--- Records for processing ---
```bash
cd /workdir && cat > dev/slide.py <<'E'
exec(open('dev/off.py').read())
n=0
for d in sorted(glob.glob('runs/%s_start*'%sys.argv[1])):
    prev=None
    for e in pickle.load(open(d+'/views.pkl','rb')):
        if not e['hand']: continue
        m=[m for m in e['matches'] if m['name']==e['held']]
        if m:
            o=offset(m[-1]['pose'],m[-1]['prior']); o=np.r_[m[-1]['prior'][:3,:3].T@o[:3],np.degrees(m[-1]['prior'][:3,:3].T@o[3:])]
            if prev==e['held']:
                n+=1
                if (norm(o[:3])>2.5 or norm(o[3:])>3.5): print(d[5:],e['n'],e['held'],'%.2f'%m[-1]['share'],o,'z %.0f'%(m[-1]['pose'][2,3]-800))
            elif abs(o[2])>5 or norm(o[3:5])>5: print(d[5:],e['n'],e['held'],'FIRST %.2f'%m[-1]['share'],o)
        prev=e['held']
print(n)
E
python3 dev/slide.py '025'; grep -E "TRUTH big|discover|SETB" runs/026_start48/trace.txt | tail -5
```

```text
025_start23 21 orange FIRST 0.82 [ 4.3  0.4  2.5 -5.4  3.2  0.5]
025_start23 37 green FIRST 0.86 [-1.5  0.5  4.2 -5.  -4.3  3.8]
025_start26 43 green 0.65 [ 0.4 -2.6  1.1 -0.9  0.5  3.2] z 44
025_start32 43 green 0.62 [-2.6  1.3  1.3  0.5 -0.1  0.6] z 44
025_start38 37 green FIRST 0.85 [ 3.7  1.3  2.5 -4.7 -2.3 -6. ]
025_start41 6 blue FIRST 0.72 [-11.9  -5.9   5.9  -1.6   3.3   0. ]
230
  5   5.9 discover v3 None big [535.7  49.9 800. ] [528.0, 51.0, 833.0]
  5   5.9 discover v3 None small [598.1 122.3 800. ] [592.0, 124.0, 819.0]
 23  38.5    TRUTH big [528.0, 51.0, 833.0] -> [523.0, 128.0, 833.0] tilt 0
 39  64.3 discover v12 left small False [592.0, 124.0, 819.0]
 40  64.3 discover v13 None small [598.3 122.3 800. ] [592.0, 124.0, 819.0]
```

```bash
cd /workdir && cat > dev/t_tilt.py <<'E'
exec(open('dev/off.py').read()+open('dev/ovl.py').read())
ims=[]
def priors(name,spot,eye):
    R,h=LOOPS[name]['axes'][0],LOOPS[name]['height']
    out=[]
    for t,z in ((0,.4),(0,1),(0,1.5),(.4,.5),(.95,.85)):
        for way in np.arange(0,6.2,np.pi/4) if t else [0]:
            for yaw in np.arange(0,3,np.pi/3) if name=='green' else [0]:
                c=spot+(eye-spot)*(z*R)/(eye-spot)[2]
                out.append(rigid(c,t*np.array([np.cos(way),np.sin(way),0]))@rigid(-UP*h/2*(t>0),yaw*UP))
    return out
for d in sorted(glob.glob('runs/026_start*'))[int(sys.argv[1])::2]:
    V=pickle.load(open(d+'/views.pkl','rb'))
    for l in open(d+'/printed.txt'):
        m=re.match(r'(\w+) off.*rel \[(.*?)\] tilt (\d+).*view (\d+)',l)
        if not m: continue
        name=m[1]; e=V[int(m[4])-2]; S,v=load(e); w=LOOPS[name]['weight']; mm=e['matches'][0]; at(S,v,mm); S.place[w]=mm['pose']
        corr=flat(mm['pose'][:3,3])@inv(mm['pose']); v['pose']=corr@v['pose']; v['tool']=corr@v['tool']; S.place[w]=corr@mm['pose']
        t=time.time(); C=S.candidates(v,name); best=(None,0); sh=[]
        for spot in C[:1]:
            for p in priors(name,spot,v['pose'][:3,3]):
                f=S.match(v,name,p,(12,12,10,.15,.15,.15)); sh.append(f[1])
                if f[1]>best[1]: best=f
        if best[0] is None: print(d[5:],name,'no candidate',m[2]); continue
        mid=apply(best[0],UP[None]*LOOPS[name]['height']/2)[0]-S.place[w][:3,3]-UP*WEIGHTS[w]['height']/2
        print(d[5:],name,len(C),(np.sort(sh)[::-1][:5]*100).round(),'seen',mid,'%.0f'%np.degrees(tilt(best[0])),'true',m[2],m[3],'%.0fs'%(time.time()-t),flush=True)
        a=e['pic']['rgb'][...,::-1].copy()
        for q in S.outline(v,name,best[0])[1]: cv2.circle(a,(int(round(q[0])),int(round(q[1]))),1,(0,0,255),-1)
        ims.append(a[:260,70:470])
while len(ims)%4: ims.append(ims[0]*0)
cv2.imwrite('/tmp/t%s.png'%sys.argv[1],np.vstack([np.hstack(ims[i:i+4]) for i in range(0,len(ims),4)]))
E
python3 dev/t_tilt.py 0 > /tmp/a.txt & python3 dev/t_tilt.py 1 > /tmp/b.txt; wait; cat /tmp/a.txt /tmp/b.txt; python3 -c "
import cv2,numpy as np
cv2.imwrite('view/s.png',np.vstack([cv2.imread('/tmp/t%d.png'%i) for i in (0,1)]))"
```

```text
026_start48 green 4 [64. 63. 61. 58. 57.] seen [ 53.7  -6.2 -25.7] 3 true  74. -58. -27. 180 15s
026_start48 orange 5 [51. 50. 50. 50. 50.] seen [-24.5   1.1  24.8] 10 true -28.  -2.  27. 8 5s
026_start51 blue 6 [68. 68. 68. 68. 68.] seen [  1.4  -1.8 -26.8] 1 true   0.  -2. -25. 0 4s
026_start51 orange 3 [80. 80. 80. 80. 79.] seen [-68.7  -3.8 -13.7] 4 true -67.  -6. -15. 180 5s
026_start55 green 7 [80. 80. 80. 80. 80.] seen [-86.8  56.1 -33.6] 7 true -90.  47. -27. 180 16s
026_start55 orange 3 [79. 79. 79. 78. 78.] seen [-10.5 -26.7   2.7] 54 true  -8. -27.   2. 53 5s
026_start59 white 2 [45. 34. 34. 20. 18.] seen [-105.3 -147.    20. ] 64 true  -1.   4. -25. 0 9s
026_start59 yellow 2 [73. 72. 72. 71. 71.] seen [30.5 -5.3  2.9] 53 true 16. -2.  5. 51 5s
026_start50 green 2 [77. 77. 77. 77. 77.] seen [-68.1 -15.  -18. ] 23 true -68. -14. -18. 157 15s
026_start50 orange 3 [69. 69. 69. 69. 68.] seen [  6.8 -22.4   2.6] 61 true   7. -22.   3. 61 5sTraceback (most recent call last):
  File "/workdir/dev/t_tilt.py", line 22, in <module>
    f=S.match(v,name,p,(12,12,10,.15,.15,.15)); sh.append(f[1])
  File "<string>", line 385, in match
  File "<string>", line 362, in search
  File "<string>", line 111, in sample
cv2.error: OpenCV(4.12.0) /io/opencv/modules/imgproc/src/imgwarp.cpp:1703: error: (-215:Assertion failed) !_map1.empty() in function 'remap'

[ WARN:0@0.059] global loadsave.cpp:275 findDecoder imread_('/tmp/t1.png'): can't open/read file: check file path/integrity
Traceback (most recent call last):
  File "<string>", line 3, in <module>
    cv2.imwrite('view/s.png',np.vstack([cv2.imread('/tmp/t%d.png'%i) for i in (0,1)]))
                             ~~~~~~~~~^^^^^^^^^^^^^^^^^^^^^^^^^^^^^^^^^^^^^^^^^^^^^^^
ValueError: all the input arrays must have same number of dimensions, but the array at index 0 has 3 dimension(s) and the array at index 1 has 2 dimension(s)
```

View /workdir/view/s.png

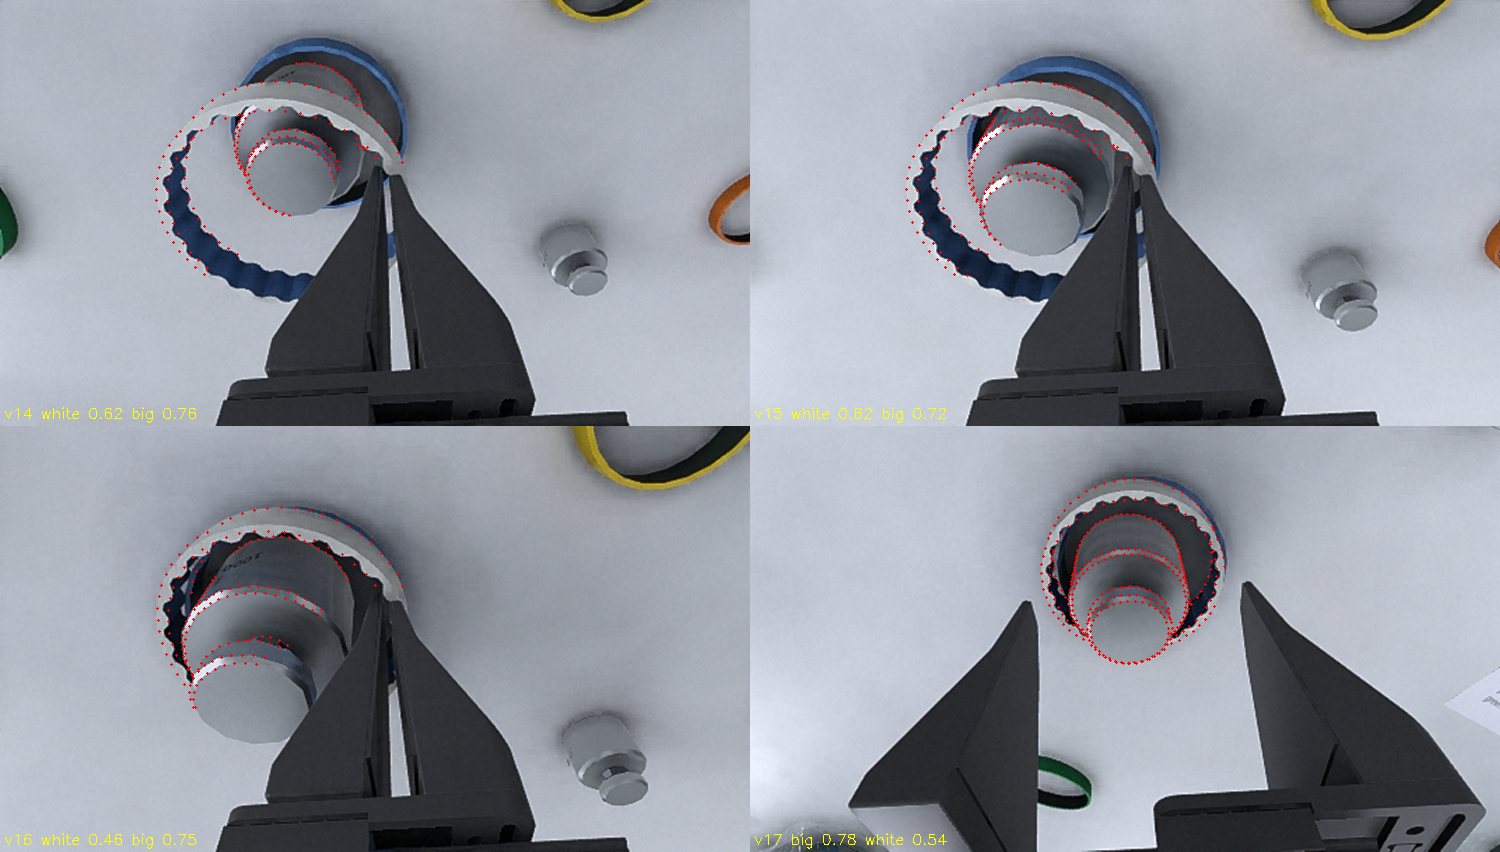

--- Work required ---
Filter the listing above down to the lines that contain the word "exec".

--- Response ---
exec(open('dev/off.py').read())
exec(open('dev/off.py').read()+open('dev/ovl.py').read())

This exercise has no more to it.